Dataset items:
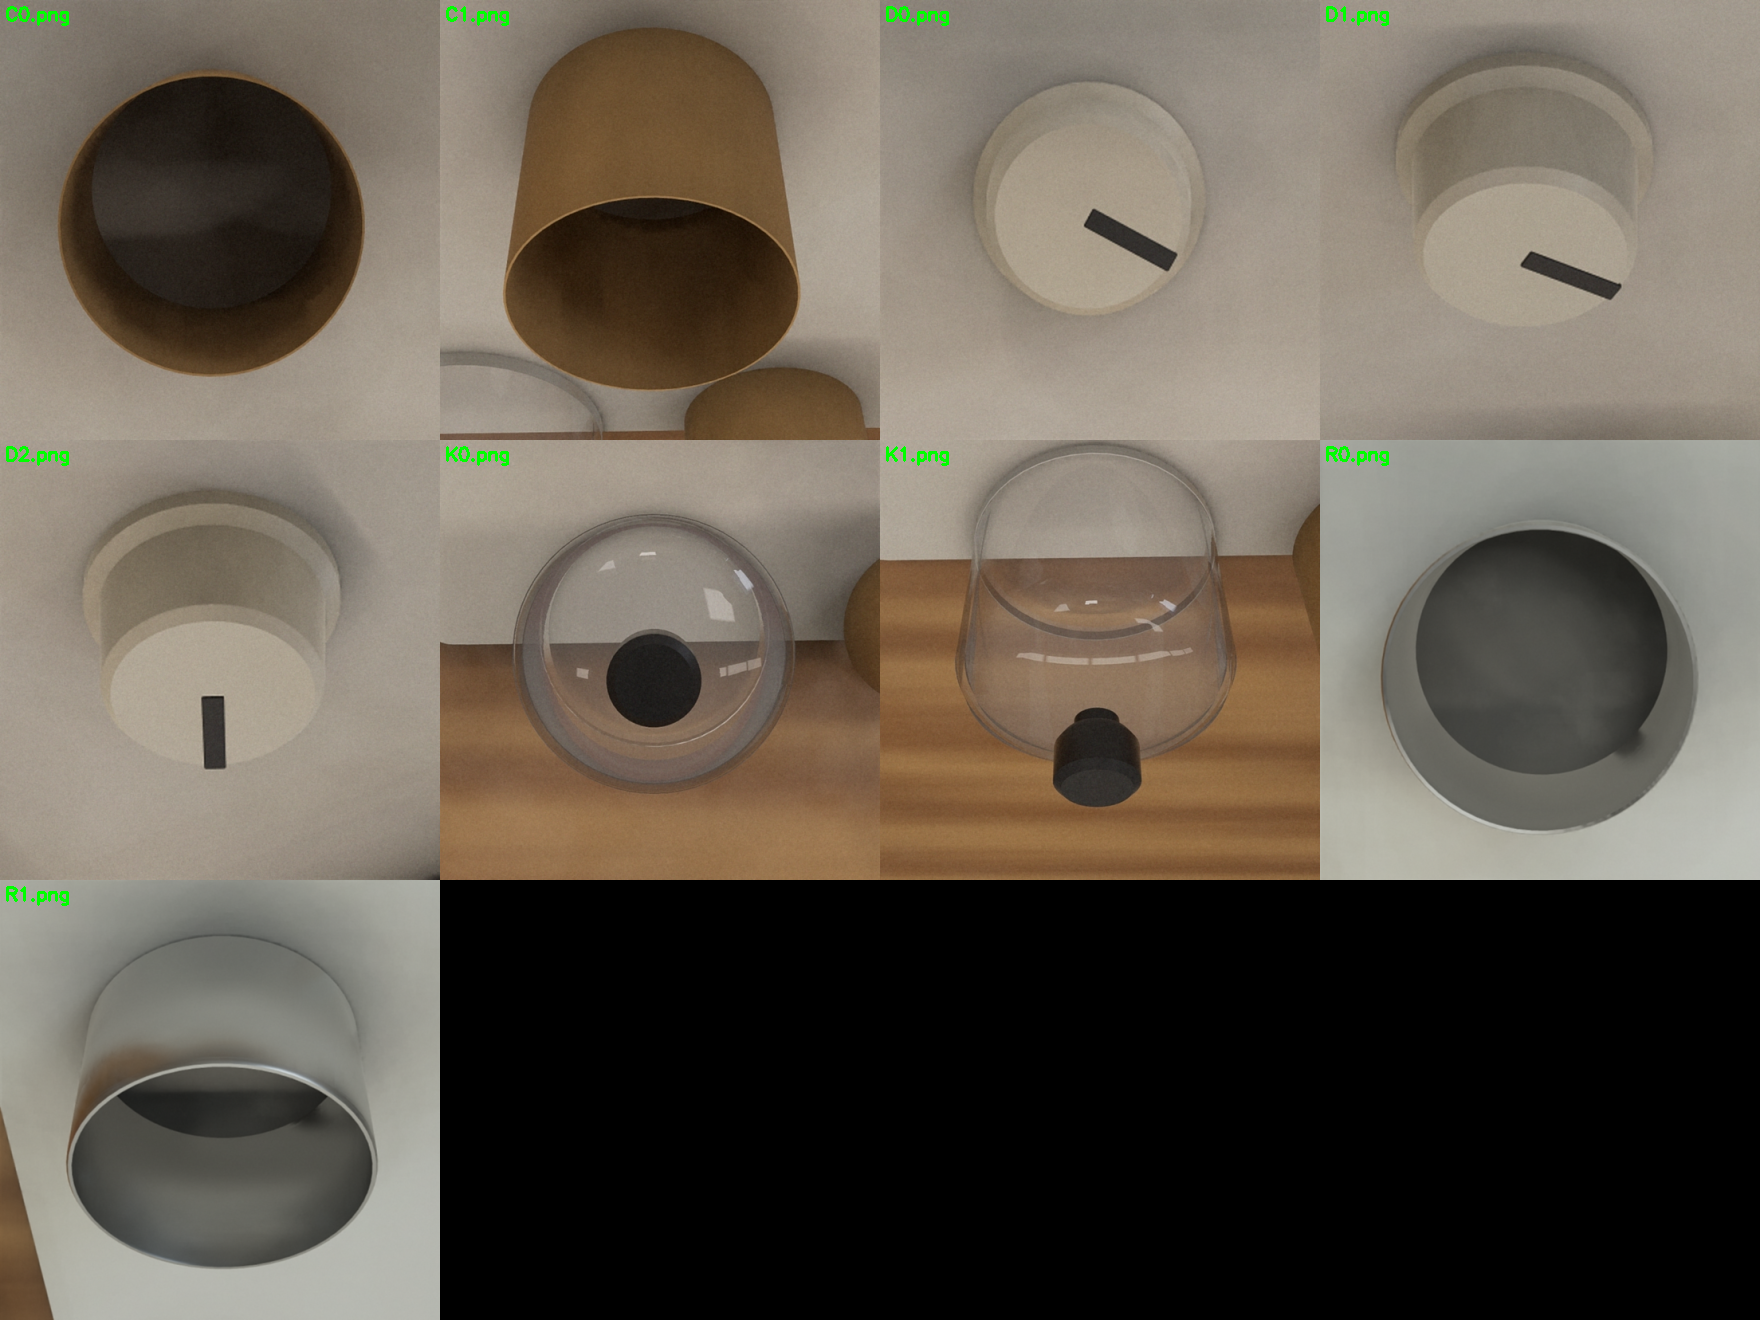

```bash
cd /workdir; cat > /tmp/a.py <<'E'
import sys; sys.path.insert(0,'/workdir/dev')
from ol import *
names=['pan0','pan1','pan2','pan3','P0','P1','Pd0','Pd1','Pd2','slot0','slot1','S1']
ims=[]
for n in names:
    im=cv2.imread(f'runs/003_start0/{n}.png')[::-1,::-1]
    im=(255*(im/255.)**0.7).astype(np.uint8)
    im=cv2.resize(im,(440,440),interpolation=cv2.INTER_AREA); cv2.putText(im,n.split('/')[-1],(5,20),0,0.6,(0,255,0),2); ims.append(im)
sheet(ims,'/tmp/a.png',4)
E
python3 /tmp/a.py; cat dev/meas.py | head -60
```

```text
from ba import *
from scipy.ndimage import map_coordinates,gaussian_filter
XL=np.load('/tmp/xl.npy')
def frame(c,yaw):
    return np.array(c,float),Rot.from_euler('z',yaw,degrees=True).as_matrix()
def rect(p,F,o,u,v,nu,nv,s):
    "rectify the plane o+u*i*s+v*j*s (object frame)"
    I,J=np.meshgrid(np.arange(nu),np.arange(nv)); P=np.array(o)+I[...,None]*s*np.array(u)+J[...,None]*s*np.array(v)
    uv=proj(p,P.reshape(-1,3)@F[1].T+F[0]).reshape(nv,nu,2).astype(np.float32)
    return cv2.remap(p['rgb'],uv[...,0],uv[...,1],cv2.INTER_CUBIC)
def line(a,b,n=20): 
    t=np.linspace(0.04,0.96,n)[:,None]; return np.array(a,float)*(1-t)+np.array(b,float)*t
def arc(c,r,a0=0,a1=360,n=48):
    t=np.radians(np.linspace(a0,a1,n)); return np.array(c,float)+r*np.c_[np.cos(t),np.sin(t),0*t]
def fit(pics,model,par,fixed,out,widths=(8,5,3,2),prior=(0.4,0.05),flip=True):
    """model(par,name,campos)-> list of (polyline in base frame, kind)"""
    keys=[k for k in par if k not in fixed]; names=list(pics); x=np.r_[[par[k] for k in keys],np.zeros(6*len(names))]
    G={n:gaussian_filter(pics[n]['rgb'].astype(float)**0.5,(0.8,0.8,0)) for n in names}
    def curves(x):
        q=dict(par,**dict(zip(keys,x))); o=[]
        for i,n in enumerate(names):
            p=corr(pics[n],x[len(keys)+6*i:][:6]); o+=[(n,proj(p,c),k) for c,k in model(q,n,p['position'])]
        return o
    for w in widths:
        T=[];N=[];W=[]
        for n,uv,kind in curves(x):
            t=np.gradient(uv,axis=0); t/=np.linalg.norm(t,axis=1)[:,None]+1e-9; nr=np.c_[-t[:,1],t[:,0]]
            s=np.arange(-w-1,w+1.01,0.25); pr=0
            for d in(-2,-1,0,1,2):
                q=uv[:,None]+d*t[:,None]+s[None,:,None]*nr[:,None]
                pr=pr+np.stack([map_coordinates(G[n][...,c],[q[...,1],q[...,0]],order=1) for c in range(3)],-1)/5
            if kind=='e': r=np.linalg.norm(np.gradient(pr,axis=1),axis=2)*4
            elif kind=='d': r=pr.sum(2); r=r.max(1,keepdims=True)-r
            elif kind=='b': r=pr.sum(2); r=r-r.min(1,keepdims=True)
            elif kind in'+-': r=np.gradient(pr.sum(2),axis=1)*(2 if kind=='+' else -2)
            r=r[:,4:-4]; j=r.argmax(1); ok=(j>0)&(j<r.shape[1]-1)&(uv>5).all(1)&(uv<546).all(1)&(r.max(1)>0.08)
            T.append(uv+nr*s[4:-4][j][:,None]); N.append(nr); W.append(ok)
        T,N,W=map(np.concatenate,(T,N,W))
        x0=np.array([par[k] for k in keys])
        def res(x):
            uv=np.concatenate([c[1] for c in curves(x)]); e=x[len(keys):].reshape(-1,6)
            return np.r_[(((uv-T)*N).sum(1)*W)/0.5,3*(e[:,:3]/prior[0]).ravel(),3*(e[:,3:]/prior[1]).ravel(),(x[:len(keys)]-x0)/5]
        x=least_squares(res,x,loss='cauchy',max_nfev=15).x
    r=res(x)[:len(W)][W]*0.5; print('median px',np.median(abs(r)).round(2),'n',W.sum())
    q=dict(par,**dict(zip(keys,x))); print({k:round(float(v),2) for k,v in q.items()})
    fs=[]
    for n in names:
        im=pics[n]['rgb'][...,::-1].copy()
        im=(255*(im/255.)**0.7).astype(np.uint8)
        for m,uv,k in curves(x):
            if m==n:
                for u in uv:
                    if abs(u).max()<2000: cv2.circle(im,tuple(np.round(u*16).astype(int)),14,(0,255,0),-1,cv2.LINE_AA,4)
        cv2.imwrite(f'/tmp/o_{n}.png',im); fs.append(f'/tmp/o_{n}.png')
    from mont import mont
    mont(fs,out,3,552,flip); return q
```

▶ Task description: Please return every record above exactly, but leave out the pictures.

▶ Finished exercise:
```bash
cd /workdir; cat > /tmp/a.py <<'E'
import sys; sys.path.insert(0,'/workdir/dev')
from ol import *
names=['pan0','pan1','pan2','pan3','P0','P1','Pd0','Pd1','Pd2','slot0','slot1','S1']
ims=[]
for n in names:
    im=cv2.imread(f'runs/003_start0/{n}.png')[::-1,::-1]
    im=(255*(im/255.)**0.7).astype(np.uint8)
    im=cv2.resize(im,(440,440),interpolation=cv2.INTER_AREA); cv2.putText(im,n.split('/')[-1],(5,20),0,0.6,(0,255,0),2); ims.append(im)
sheet(ims,'/tmp/a.png',4)
E
python3 /tmp/a.py; cat dev/meas.py | head -60
```

```text
from ba import *
from scipy.ndimage import map_coordinates,gaussian_filter
XL=np.load('/tmp/xl.npy')
def frame(c,yaw):
    return np.array(c,float),Rot.from_euler('z',yaw,degrees=True).as_matrix()
def rect(p,F,o,u,v,nu,nv,s):
    "rectify the plane o+u*i*s+v*j*s (object frame)"
    I,J=np.meshgrid(np.arange(nu),np.arange(nv)); P=np.array(o)+I[...,None]*s*np.array(u)+J[...,None]*s*np.array(v)
    uv=proj(p,P.reshape(-1,3)@F[1].T+F[0]).reshape(nv,nu,2).astype(np.float32)
    return cv2.remap(p['rgb'],uv[...,0],uv[...,1],cv2.INTER_CUBIC)
def line(a,b,n=20): 
    t=np.linspace(0.04,0.96,n)[:,None]; return np.array(a,float)*(1-t)+np.array(b,float)*t
def arc(c,r,a0=0,a1=360,n=48):
    t=np.radians(np.linspace(a0,a1,n)); return np.array(c,float)+r*np.c_[np.cos(t),np.sin(t),0*t]
def fit(pics,model,par,fixed,out,widths=(8,5,3,2),prior=(0.4,0.05),flip=True):
    """model(par,name,campos)-> list of (polyline in base frame, kind)"""
    keys=[k for k in par if k not in fixed]; names=list(pics); x=np.r_[[par[k] for k in keys],np.zeros(6*len(names))]
    G={n:gaussian_filter(pics[n]['rgb'].astype(float)**0.5,(0.8,0.8,0)) for n in names}
    def curves(x):
        q=dict(par,**dict(zip(keys,x))); o=[]
        for i,n in enumerate(names):
            p=corr(pics[n],x[len(keys)+6*i:][:6]); o+=[(n,proj(p,c),k) for c,k in model(q,n,p['position'])]
        return o
    for w in widths:
        T=[];N=[];W=[]
        for n,uv,kind in curves(x):
            t=np.gradient(uv,axis=0); t/=np.linalg.norm(t,axis=1)[:,None]+1e-9; nr=np.c_[-t[:,1],t[:,0]]
            s=np.arange(-w-1,w+1.01,0.25); pr=0
            for d in(-2,-1,0,1,2):
                q=uv[:,None]+d*t[:,None]+s[None,:,None]*nr[:,None]
                pr=pr+np.stack([map_coordinates(G[n][...,c],[q[...,1],q[...,0]],order=1) for c in range(3)],-1)/5
            if kind=='e': r=np.linalg.norm(np.gradient(pr,axis=1),axis=2)*4
            elif kind=='d': r=pr.sum(2); r=r.max(1,keepdims=True)-r
            elif kind=='b': r=pr.sum(2); r=r-r.min(1,keepdims=True)
            elif kind in'+-': r=np.gradient(pr.sum(2),axis=1)*(2 if kind=='+' else -2)
            r=r[:,4:-4]; j=r.argmax(1); ok=(j>0)&(j<r.shape[1]-1)&(uv>5).all(1)&(uv<546).all(1)&(r.max(1)>0.08)
            T.append(uv+nr*s[4:-4][j][:,None]); N.append(nr); W.append(ok)
        T,N,W=map(np.concatenate,(T,N,W))
        x0=np.array([par[k] for k in keys])
        def res(x):
            uv=np.concatenate([c[1] for c in curves(x)]); e=x[len(keys):].reshape(-1,6)
            return np.r_[(((uv-T)*N).sum(1)*W)/0.5,3*(e[:,:3]/prior[0]).ravel(),3*(e[:,3:]/prior[1]).ravel(),(x[:len(keys)]-x0)/5]
        x=least_squares(res,x,loss='cauchy',max_nfev=15).x
    r=res(x)[:len(W)][W]*0.5; print('median px',np.median(abs(r)).round(2),'n',W.sum())
    q=dict(par,**dict(zip(keys,x))); print({k:round(float(v),2) for k,v in q.items()})
    fs=[]
    for n in names:
        im=pics[n]['rgb'][...,::-1].copy()
        im=(255*(im/255.)**0.7).astype(np.uint8)
        for m,uv,k in curves(x):
            if m==n:
                for u in uv:
                    if abs(u).max()<2000: cv2.circle(im,tuple(np.round(u*16).astype(int)),14,(0,255,0),-1,cv2.LINE_AA,4)
        cv2.imwrite(f'/tmp/o_{n}.png',im); fs.append(f'/tmp/o_{n}.png')
    from mont import mont
    mont(fs,out,3,552,flip); return q
```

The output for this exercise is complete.